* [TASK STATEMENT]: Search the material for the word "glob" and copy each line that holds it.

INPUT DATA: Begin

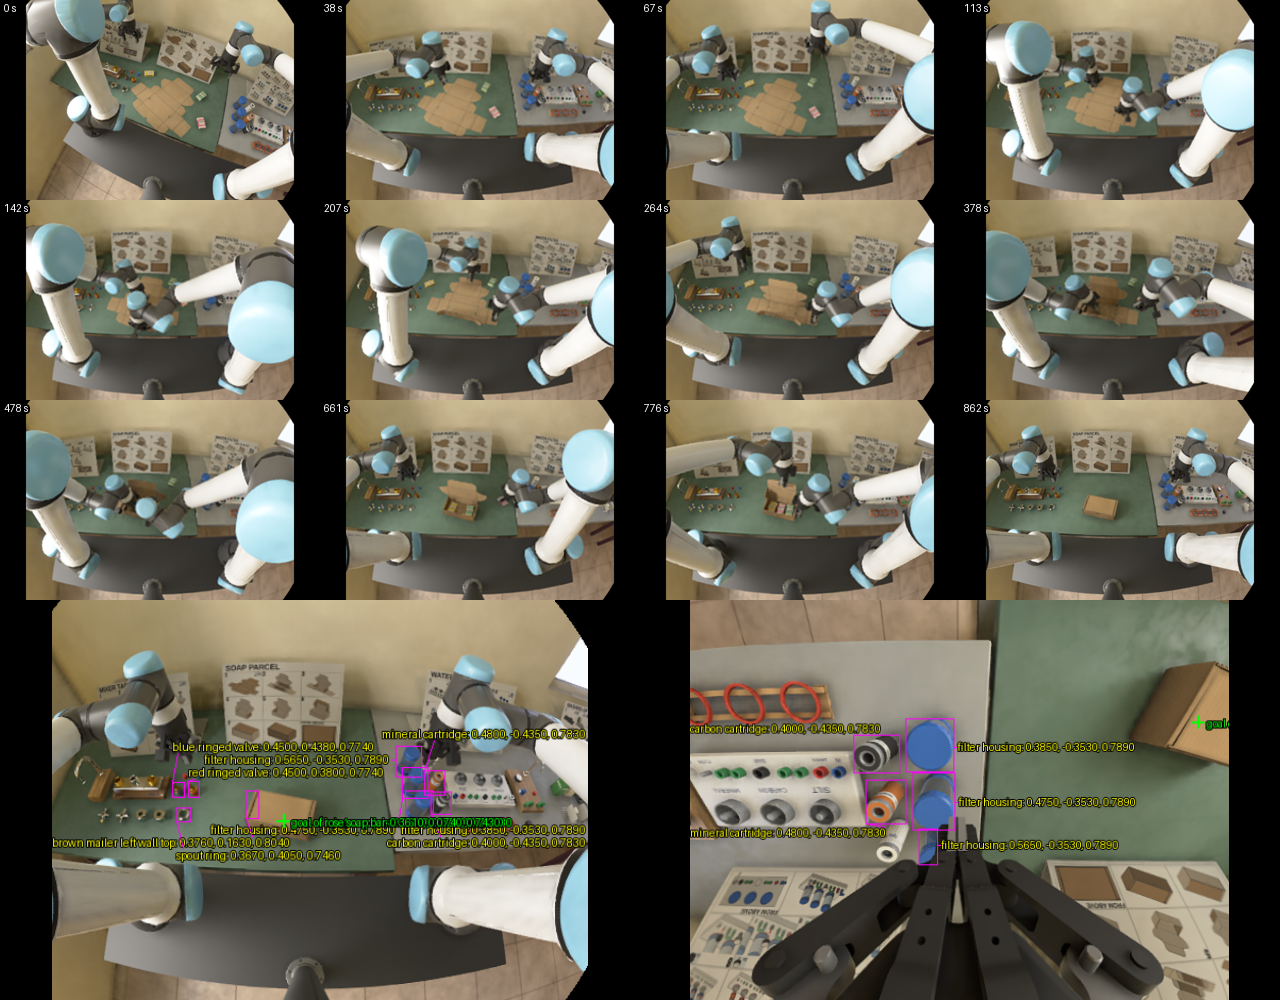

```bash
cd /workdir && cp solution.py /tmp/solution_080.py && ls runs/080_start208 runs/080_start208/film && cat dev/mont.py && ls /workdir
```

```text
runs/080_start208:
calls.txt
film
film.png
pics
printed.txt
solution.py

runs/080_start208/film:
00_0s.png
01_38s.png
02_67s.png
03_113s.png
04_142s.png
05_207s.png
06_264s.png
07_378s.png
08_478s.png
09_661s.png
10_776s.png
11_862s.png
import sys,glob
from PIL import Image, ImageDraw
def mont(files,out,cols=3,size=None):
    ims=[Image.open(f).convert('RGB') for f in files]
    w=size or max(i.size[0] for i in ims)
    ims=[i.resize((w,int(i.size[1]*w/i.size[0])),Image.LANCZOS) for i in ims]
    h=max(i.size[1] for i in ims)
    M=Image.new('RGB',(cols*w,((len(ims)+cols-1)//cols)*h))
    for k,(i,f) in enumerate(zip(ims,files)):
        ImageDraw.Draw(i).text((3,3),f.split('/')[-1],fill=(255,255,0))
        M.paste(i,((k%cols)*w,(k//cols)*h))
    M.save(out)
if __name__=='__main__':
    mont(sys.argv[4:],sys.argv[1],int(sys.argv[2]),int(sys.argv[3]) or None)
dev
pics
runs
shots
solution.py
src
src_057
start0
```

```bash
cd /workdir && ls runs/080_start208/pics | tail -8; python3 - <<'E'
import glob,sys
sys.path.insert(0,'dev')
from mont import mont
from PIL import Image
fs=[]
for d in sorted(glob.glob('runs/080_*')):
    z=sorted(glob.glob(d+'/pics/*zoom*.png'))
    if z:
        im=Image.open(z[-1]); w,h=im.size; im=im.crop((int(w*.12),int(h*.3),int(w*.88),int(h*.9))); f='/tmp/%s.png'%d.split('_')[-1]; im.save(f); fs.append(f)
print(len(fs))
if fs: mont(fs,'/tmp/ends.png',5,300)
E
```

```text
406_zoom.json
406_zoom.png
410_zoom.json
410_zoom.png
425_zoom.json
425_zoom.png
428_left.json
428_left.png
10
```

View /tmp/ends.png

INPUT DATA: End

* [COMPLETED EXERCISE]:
import sys,glob
import glob,sys
for d in sorted(glob.glob('runs/080_*')):
    z=sorted(glob.glob(d+'/pics/*zoom*.png'))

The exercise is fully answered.